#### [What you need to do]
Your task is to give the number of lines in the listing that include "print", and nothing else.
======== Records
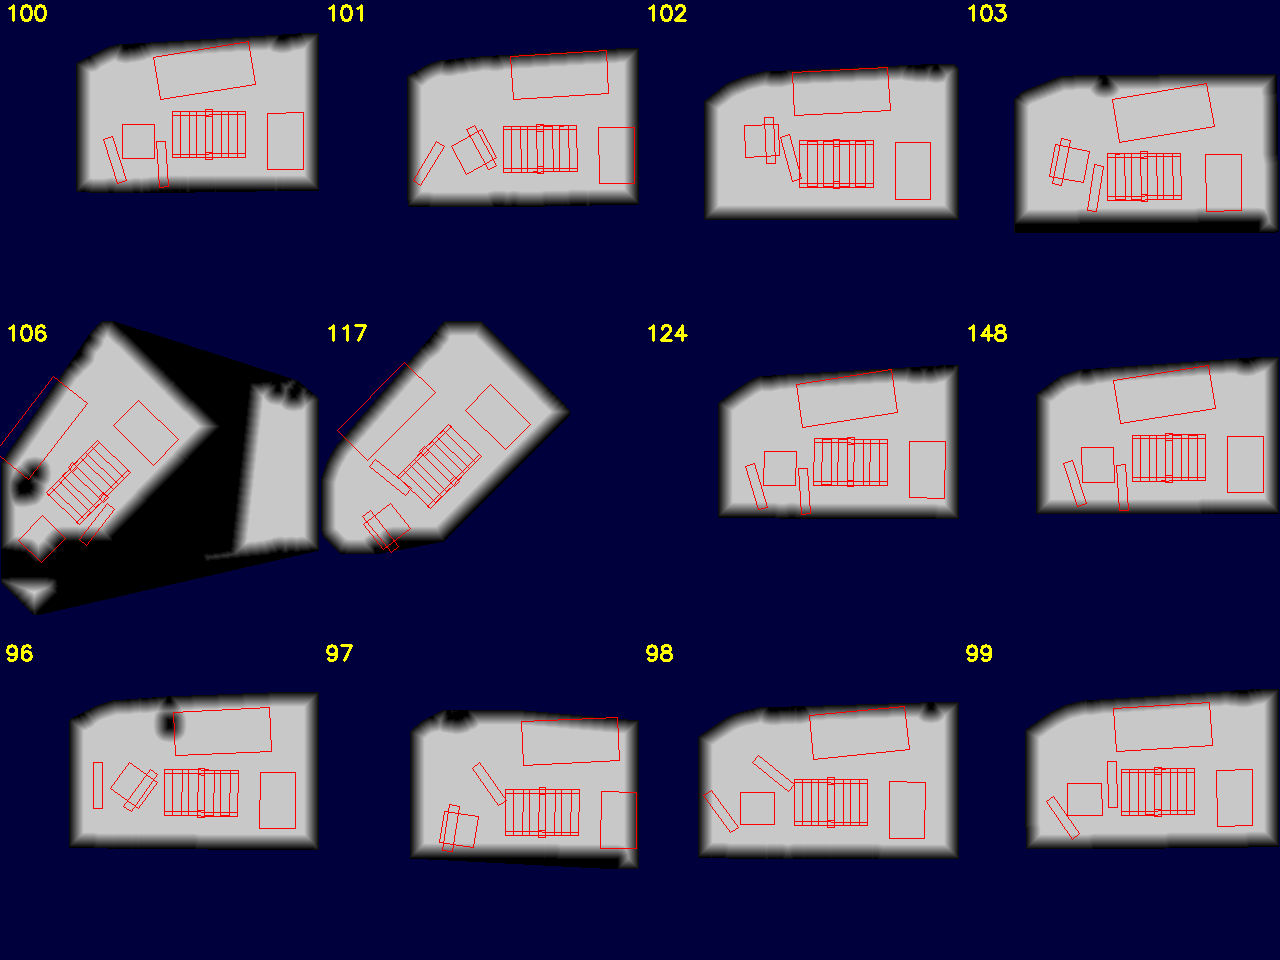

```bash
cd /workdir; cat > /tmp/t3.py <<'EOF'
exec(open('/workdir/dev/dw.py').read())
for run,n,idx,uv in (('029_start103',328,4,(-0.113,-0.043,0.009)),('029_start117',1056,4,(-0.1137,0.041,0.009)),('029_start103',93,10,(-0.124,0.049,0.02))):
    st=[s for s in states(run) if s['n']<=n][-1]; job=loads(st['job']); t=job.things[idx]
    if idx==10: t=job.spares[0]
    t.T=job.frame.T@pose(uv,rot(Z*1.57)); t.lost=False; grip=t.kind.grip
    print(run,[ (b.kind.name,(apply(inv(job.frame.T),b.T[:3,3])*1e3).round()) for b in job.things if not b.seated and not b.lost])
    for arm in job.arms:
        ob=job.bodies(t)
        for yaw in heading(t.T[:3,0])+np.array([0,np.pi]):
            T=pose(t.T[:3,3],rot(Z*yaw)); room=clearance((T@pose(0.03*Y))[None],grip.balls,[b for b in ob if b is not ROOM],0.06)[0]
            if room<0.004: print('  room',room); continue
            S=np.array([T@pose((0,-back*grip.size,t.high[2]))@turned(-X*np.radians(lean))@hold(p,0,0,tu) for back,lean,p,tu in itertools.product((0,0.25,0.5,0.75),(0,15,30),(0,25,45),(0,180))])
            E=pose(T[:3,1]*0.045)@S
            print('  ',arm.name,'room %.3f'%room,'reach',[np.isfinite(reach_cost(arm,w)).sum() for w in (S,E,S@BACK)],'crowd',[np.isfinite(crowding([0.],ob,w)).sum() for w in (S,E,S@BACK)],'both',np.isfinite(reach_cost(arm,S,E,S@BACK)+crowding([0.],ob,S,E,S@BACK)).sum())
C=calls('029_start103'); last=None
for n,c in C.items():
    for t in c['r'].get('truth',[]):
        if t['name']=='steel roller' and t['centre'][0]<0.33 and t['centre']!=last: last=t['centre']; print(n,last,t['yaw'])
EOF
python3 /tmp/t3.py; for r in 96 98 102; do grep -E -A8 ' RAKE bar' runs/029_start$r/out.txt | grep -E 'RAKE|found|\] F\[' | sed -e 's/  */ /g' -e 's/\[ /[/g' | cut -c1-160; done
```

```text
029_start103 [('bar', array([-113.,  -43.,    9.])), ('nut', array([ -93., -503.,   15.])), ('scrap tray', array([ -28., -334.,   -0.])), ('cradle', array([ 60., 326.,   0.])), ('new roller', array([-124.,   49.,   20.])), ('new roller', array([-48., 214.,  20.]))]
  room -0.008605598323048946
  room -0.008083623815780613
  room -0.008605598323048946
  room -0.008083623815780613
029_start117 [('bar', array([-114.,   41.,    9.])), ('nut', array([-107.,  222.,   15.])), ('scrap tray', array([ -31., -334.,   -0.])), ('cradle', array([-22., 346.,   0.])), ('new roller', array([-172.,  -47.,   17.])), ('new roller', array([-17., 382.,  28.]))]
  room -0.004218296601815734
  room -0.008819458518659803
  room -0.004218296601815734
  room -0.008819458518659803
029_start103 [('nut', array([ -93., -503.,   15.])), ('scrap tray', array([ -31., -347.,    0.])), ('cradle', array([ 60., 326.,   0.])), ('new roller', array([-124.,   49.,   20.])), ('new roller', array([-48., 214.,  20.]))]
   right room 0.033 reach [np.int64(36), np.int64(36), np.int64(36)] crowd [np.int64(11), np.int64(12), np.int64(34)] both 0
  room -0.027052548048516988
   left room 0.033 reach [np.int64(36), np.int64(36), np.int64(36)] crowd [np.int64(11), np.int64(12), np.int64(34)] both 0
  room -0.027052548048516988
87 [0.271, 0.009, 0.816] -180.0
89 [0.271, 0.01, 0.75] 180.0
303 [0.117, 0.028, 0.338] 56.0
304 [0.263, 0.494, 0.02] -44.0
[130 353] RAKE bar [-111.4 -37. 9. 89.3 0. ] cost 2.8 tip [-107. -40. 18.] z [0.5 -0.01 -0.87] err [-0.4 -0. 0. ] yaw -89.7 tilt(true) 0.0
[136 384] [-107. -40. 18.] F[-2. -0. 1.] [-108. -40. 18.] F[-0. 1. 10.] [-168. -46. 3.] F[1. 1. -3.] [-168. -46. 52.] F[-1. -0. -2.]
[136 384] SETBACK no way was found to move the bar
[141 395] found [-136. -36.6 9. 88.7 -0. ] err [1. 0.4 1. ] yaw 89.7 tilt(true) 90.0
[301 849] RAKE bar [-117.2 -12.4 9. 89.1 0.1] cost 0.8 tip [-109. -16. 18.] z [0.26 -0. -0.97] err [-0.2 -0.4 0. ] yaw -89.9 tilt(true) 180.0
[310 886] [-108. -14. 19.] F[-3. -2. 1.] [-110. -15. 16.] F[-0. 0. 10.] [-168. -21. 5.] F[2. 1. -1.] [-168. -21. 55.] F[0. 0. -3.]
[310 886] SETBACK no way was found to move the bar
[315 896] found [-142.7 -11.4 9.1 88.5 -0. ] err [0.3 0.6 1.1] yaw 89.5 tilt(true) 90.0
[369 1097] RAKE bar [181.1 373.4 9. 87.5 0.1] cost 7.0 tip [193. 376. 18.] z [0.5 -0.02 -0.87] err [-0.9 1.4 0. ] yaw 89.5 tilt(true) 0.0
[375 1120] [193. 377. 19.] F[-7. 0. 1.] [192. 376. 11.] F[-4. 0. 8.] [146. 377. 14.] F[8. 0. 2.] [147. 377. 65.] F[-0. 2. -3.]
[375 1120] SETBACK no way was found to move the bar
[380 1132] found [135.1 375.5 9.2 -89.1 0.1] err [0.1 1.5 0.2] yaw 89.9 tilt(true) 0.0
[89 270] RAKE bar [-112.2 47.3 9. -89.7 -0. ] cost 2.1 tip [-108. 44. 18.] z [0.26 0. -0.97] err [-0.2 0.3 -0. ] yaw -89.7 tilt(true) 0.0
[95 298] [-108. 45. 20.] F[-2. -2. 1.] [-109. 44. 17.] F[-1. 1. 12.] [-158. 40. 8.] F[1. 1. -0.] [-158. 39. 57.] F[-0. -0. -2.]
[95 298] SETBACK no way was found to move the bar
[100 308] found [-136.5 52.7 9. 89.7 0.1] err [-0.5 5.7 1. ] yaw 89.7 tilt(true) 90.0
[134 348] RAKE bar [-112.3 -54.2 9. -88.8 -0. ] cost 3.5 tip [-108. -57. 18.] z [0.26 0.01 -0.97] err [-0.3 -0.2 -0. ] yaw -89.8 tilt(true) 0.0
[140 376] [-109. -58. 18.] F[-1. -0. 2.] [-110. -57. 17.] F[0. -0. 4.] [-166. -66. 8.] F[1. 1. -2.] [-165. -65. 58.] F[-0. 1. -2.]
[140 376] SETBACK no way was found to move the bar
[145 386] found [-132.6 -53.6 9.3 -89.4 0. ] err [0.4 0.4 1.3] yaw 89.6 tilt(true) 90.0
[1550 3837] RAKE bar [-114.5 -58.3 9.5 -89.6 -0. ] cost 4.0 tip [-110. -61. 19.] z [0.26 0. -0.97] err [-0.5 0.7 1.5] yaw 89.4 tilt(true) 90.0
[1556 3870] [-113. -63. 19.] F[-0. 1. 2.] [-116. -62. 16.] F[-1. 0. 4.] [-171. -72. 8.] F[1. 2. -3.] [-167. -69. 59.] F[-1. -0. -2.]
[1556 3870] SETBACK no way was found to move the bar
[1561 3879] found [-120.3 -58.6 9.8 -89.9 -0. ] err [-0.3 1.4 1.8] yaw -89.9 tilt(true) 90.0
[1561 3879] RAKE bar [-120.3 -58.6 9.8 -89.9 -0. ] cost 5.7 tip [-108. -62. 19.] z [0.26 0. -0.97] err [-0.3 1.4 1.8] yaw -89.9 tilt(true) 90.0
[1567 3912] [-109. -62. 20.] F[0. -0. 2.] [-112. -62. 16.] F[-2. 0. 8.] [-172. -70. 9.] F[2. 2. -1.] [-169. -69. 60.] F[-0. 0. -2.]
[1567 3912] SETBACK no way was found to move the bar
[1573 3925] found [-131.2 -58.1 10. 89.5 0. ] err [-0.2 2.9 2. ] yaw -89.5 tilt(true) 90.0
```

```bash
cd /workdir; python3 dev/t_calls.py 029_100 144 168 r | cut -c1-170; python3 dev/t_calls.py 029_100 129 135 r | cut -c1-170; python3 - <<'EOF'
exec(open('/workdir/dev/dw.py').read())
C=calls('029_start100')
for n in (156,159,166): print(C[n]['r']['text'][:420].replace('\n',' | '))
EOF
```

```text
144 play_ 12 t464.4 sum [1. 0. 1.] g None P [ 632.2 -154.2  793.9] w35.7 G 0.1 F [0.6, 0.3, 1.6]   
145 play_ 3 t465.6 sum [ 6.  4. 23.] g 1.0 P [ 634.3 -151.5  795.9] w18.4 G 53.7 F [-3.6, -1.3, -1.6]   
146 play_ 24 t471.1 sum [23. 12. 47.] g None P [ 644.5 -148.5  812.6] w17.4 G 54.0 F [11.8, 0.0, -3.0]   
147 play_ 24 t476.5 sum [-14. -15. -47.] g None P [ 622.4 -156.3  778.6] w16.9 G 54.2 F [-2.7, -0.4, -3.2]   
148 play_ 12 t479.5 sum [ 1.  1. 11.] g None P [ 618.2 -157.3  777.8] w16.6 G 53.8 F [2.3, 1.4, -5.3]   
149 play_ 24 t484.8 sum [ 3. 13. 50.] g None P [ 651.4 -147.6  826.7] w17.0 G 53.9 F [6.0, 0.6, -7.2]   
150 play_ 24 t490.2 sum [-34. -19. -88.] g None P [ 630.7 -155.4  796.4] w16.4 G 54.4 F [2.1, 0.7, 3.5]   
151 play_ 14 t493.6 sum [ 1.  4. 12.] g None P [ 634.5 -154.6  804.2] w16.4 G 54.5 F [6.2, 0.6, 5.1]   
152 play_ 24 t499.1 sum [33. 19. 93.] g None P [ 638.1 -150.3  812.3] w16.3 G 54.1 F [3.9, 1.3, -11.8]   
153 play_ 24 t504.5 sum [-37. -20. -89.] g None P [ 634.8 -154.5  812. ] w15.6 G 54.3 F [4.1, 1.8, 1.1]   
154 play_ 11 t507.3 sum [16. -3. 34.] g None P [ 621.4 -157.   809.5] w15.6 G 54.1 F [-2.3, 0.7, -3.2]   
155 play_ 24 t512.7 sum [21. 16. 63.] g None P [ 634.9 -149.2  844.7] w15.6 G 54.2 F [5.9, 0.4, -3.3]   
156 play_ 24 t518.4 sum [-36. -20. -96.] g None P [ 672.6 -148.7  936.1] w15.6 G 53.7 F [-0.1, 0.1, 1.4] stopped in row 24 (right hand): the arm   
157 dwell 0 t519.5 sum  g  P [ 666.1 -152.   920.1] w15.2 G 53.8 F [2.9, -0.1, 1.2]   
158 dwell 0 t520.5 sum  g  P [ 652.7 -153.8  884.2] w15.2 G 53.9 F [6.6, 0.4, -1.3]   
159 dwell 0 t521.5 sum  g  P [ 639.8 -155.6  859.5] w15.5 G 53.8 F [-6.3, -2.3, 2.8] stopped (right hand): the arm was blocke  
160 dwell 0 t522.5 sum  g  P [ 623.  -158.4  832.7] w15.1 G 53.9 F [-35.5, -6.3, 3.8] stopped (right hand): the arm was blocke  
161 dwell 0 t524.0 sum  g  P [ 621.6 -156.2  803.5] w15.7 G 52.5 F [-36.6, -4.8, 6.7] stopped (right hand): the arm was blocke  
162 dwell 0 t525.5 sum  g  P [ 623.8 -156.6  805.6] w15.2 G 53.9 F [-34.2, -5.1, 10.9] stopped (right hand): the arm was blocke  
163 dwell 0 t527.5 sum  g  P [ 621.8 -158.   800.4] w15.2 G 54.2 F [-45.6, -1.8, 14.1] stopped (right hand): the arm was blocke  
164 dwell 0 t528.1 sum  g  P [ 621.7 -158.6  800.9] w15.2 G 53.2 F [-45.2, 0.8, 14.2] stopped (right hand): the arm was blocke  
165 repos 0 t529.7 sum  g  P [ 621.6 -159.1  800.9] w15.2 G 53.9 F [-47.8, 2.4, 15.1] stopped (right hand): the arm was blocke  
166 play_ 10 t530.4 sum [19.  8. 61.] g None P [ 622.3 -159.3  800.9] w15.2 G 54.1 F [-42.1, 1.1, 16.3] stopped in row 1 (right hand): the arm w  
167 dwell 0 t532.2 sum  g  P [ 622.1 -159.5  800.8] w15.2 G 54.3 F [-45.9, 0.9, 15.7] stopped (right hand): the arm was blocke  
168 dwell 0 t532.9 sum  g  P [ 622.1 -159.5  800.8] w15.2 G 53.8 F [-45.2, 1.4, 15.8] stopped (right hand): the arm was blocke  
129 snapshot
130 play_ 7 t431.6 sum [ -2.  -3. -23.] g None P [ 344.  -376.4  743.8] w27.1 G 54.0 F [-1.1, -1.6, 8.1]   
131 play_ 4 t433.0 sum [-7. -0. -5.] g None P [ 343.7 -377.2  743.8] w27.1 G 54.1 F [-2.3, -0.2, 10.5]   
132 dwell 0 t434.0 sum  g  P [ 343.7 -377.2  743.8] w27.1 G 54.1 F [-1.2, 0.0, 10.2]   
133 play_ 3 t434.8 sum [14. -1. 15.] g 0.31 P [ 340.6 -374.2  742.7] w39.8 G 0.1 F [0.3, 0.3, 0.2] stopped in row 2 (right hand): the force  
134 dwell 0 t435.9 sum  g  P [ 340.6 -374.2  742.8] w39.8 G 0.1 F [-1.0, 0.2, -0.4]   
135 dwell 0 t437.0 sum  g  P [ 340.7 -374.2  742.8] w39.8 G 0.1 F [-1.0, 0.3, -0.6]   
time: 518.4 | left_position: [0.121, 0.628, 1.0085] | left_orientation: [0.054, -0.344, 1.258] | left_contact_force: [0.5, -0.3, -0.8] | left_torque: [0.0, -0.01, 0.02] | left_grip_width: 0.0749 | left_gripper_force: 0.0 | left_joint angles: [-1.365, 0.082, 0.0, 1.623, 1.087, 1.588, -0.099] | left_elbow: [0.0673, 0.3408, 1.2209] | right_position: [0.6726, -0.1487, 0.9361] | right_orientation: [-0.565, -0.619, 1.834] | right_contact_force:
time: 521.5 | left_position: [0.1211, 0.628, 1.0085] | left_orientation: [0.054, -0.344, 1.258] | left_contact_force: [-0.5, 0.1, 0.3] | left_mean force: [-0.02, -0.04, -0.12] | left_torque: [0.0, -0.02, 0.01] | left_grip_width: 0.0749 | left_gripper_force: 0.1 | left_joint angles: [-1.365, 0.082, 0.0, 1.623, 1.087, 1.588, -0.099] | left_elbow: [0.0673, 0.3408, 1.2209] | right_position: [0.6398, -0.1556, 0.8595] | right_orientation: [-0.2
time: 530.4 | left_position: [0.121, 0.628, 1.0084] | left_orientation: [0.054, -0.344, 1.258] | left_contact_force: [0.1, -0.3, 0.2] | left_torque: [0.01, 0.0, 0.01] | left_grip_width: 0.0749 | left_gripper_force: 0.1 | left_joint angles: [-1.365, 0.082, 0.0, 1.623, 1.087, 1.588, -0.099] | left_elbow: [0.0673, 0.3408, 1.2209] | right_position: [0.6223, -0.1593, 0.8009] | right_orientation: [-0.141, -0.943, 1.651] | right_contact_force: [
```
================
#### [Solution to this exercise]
5